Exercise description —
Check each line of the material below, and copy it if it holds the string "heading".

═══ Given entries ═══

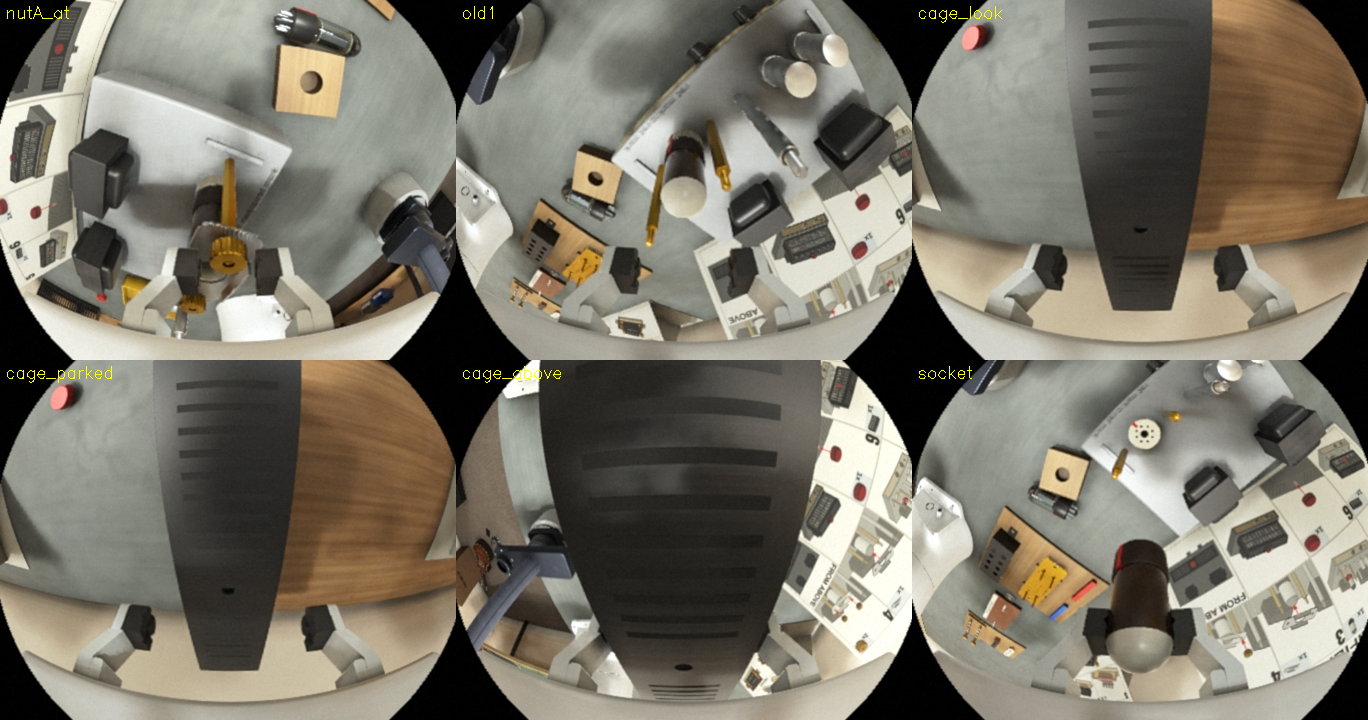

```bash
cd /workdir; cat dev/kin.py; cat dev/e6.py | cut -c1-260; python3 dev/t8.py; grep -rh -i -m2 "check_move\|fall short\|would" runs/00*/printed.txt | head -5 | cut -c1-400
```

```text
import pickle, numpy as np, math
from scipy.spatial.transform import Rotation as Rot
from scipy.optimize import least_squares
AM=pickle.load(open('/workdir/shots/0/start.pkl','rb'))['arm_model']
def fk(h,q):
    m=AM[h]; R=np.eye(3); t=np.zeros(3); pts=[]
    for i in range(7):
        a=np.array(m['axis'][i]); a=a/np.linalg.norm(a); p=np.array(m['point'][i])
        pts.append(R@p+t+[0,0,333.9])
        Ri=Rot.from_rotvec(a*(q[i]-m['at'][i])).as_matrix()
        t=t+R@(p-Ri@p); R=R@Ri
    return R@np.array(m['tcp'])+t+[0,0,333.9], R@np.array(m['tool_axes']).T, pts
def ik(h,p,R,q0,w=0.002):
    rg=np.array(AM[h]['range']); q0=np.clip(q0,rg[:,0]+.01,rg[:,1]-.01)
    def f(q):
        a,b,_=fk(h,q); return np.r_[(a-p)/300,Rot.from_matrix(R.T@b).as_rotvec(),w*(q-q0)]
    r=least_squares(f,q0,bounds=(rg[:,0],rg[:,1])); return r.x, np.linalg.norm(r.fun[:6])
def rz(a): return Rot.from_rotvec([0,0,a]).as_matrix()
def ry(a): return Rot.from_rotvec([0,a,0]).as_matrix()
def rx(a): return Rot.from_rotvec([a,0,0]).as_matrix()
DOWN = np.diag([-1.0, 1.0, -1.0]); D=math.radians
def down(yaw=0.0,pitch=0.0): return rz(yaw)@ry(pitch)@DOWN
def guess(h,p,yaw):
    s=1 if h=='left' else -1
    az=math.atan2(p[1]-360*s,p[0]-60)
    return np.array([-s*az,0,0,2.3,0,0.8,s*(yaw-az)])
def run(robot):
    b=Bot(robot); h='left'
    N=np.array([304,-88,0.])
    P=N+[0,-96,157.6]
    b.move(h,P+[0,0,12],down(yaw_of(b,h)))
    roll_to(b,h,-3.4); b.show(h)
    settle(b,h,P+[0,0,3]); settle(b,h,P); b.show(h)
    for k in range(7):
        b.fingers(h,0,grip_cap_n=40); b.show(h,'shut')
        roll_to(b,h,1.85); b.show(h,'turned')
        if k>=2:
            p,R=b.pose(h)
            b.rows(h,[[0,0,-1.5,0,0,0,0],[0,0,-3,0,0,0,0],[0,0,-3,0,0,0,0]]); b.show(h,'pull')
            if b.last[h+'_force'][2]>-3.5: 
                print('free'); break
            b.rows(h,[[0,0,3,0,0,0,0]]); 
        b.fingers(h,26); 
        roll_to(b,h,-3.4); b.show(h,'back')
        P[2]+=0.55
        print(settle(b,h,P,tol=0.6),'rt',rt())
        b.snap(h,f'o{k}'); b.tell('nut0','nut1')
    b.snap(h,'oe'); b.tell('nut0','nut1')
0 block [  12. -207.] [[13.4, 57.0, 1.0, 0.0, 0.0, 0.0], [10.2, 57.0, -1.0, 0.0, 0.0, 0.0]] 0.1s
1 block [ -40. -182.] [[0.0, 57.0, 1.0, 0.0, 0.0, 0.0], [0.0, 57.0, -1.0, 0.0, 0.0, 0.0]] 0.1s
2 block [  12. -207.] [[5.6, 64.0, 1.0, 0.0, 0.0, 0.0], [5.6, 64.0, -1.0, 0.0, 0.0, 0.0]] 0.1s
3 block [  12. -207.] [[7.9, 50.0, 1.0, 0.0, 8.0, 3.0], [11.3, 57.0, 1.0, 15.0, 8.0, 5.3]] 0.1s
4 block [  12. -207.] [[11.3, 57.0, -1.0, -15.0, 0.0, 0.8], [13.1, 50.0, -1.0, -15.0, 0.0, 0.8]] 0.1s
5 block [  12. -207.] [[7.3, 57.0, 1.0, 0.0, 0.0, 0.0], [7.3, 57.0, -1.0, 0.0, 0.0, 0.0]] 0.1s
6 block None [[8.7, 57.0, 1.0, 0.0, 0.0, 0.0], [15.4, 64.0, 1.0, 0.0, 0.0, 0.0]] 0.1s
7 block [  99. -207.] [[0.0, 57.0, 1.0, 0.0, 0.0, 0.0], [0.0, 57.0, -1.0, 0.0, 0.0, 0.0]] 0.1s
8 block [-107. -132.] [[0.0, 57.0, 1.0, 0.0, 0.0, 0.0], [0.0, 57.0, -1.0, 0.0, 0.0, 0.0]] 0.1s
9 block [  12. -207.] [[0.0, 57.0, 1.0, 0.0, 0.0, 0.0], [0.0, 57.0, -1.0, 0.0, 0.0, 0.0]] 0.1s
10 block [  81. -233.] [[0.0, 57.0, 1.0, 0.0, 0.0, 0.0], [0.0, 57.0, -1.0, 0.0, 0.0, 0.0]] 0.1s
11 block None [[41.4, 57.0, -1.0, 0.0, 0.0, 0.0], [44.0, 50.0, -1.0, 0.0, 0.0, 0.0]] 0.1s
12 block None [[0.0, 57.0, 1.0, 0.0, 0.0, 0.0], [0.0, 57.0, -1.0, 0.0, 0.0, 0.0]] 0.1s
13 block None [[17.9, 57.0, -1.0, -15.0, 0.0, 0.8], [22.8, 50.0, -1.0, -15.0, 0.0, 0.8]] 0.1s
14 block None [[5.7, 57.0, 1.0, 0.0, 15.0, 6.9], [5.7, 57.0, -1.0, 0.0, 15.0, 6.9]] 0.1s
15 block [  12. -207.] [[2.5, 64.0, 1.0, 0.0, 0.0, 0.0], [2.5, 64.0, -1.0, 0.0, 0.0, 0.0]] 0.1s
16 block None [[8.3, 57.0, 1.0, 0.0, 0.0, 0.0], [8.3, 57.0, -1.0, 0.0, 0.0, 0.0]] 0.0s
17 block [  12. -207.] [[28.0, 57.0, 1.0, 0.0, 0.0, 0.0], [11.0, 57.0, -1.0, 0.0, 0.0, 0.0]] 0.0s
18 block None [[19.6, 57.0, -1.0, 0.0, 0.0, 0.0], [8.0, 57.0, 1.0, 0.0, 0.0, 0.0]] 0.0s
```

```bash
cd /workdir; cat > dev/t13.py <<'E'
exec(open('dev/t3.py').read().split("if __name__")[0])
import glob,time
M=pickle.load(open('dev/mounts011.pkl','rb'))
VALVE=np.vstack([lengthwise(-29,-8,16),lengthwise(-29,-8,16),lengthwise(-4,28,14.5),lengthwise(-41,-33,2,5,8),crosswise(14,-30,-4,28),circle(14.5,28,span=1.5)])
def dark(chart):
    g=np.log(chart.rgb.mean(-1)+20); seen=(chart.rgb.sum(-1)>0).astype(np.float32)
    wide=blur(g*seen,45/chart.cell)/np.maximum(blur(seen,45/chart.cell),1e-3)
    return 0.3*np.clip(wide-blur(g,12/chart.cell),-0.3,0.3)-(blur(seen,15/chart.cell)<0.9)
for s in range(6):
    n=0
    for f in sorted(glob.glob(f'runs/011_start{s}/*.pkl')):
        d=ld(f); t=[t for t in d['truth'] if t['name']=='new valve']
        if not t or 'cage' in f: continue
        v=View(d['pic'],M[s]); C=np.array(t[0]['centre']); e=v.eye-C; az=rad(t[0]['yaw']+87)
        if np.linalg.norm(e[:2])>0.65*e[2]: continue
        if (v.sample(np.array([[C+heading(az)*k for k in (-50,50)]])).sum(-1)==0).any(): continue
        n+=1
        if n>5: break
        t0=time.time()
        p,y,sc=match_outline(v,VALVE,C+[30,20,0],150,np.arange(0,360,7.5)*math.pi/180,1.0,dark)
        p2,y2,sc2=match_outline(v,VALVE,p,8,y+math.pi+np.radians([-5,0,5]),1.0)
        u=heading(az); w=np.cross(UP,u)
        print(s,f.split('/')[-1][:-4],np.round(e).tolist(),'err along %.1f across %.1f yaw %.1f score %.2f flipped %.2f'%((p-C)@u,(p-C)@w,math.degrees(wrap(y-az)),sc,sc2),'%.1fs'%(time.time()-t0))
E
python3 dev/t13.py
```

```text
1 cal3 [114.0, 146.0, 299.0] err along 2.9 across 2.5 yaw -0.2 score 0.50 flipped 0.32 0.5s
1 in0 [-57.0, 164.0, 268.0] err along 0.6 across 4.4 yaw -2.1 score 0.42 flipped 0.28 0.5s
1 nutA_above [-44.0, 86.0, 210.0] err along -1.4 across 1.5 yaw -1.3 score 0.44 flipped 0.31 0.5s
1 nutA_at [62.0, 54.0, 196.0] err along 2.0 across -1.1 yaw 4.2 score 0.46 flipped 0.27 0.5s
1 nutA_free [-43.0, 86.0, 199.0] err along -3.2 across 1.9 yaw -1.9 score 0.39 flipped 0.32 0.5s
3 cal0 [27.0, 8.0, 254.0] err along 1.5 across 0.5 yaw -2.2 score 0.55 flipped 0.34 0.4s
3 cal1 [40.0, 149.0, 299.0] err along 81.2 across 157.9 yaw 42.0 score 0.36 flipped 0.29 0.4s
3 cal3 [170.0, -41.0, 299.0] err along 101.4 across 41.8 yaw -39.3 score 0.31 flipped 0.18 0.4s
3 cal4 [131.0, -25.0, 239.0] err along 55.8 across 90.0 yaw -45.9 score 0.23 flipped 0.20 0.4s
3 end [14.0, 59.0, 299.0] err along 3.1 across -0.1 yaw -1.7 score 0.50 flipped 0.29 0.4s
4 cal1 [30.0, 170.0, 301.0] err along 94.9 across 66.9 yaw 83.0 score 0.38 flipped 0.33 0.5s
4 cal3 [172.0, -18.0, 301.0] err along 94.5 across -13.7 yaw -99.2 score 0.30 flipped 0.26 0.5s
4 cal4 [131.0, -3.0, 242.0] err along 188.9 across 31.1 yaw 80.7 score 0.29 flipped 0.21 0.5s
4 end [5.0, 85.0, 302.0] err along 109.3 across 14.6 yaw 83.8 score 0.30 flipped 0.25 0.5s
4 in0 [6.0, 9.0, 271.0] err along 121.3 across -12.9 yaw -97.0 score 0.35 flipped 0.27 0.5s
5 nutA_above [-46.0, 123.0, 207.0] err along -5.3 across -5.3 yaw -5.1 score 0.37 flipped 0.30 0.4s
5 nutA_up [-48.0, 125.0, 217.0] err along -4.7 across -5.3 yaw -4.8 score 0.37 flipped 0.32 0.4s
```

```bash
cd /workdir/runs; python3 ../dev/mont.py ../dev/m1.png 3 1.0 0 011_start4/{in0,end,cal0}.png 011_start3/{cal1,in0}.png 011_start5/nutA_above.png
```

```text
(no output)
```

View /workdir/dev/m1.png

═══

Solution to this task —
        if (v.sample(np.array([[C+heading(az)*k for k in (-50,50)]])).sum(-1)==0).any(): continue
        u=heading(az); w=np.cross(UP,u)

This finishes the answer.